- Polish theatrical release poster
- Polish: Pora mroku
- Directed by: Grzegorz Kuczeriszka
- Written by: Mahamudul Islam Riad; Dominik W. Rettinger;
- Produced by: Włodzimierz Otulak
- Starring: Natalia Rybicka; Paweł Tomaszewski; Karolina Gorczyca; Jakub Wesołowski; Jan Wieczorkowski; Katarzyna Maciąg; Jakub Strzelecki;
- Cinematography: Grzegorz Kuczeriszka
- Music by: Adam Burzyński
- Release date: 2008;
- Running time: 95 minutes
- Country: Poland
- Language: Polish

= Time of Darkness =

2008 Polish film by Grzegorz Kuczeriszka

Time of Darkness (Pora mroku) is a 2008 Polish horror film directed by Grzegorz Kuczeriszka.

==Premise==
Four friends go to an abandoned factory in Lower Silesia where their friend disappeared a year prior.

==Cast==
- Natalia Rybicka as Karolina
- Paweł Tomaszewski as Zolo
- Karolina Gorczyca as Joanna Kurczewska
- Jakub Wesołowski as Michał
- Jan Wieczorkowski as Adam
- Katarzyna Maciąg as Majka
- Jakub Strzelecki as Rafał "Raffi" Zarzycki
- Ryszard Ronczewski as Von Kirchof
- Stanisława Łopuszańska as Gertruda
- Ewa Kolasińska as Dr.
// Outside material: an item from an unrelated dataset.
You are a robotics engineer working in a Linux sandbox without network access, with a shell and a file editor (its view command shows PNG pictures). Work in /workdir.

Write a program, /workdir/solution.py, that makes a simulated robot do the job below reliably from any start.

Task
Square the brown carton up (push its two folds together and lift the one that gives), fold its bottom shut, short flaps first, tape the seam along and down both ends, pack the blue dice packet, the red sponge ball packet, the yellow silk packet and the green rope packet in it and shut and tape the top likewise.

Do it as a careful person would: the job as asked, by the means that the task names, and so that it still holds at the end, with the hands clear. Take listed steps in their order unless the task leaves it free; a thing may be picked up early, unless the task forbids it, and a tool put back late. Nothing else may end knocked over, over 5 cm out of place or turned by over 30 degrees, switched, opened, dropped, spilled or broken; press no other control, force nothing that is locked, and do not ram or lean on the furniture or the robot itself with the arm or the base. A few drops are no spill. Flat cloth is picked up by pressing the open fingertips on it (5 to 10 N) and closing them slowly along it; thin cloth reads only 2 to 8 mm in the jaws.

Heller
- Kamil Kulda as Rambo
- Marcin Juchniewicz as Budruk
- Bartosz Żukowski as Thorn
- Romuald Kłos as Heni
- Michał Kowalski as the male nurse
- Cezary Kussyk as Horst
- Marcin Artecki as Krutas
- Andrzej Gałła as the commander
- Adam Szczyszczaj as Paul
- Piotr Różański as the rental owner
- Barbara Babilińska as the nurse
- Danuta Borsuk as the patient

==Production==
The film was shot in Osówka and Zagórze Śląskie in the Lower Silesian Voivodeship.